Losing count: Belsat TV contributor heavily fined again


Savetski district court has imposed BYN 920 fine ($490) on Homiel-based freelance journalist Yauhen Merkis for ‘illegal production and distribution of media products’.

In March, Merkis was livestreaming near the detention center in Homiel. On that day, the well-known Belarusian blogger Maksim Filipovich was to be released after spending days in the centre, but in vain: in prison he was sentenced to another term. Later, the live stream appeared on Belsat TV Facebook.

According to the journalist, judge Shain was not slow to deliver a sentence.

“Thus, the total amount of fines I have got during this spring reached 2,645 Belarusian rubles (appr. $1,400). But they will not stop us. Show must go on!” Yauhen said on Facebook.

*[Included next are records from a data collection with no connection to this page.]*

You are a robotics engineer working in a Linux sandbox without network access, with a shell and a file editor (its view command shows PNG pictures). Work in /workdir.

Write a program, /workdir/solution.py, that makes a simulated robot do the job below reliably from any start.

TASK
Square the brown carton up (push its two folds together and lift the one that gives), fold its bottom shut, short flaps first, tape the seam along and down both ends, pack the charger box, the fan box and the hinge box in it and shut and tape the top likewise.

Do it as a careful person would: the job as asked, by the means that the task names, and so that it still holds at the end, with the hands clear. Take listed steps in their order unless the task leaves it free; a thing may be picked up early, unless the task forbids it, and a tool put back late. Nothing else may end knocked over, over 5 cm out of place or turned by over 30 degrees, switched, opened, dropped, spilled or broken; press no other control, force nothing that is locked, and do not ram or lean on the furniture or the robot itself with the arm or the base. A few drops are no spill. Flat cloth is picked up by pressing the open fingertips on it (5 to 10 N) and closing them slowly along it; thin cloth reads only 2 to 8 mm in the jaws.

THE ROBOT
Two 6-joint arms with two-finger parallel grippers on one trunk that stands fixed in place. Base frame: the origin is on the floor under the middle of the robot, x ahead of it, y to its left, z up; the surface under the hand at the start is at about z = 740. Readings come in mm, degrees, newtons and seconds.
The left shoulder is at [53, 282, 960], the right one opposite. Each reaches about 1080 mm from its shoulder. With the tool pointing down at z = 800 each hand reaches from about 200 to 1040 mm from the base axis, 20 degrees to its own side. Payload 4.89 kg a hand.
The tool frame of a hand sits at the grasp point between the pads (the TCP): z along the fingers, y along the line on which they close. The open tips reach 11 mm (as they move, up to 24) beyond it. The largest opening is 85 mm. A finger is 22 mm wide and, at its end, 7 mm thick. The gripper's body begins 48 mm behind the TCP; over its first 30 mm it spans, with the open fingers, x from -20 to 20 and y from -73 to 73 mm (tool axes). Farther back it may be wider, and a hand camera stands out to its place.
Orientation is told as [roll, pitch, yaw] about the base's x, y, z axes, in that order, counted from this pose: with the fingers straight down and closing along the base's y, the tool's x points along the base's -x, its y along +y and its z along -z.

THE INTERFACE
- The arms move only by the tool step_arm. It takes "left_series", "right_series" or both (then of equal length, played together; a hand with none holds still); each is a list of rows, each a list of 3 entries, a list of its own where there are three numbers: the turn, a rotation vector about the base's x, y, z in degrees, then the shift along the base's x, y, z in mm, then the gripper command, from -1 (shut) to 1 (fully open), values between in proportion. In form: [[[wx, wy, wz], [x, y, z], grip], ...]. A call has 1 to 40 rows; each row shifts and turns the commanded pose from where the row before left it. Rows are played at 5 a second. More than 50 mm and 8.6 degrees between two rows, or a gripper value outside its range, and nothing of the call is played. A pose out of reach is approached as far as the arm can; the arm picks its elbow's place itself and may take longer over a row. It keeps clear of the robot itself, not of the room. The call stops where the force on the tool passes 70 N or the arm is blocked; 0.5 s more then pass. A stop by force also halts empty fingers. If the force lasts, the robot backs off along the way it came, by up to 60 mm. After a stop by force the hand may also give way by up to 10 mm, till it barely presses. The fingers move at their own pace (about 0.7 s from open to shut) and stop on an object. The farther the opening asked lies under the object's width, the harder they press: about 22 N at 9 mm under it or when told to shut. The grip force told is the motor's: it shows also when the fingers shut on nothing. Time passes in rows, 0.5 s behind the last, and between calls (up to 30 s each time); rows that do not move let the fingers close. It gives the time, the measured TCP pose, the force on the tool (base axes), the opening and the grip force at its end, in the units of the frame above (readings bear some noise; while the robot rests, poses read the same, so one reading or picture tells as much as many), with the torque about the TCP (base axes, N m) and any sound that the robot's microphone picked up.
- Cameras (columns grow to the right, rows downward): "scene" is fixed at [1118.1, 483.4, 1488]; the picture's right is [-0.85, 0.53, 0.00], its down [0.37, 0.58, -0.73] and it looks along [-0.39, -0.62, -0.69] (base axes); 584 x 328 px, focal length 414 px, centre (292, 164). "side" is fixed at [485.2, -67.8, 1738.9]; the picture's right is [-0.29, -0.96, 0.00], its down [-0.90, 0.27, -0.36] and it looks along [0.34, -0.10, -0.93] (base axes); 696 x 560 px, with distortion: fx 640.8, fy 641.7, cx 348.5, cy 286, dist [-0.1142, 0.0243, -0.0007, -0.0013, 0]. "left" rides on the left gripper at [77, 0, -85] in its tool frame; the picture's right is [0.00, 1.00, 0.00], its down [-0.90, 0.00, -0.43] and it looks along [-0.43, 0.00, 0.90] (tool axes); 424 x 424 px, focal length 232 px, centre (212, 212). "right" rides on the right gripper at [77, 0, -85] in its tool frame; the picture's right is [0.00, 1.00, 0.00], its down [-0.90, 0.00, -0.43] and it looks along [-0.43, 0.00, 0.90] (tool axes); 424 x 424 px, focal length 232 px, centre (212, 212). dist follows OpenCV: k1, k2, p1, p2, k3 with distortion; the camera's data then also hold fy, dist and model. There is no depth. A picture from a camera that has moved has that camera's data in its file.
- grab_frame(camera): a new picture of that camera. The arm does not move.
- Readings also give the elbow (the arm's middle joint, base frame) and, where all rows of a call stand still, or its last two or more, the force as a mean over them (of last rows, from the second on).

On Tuesday, our colleague was BYN 115 fined for ‘hooliganism’ after being preventively detained in the run-up of a protest rally on May Day. According to policemen who were witnessing in court, Merkis ‘was swearing and talking to himself.’

On April 19, he was BYN 920 fined (nearly $500). The journalist was tried over two cases of the so-called ‘illegal production of media products’. In particular, Merkis covered a ‘non-parasite’ rally in Pinsk and interviewed MP Ihar Marzalyuk during the protests in Mahiliou.

On March 23, Homiel court fined Yauhen Merkis for ‘illegal production and distribution of media products’, i.e. for covering the march of ‘non-parasites’ in Rahachou. He livestreamed protest rallies in Vitsebsk and Homiel as well.

Although Belsat TV is located in Poland, many journalists and contributors work in Belarus. As the Belarusian Foreign Ministery has repeatedly denied registration to the TV station for political reasons, its contributors are at the authorities’ gunpoint for working without it.

In February-March, there has been an eruption of protesting the so-called ‘parasite’ law in Belarus. Hundreds of Belarusians were detained, fined, jailed after recent non-parasite marches. Most of them were accused of violating the order of holding mass events and disobedience to police officers’ demands. It should be noted that plainclothes policemen who refuse to show their IDs a or introduce themselves often beat people and prevented journalists from performing their professional duties.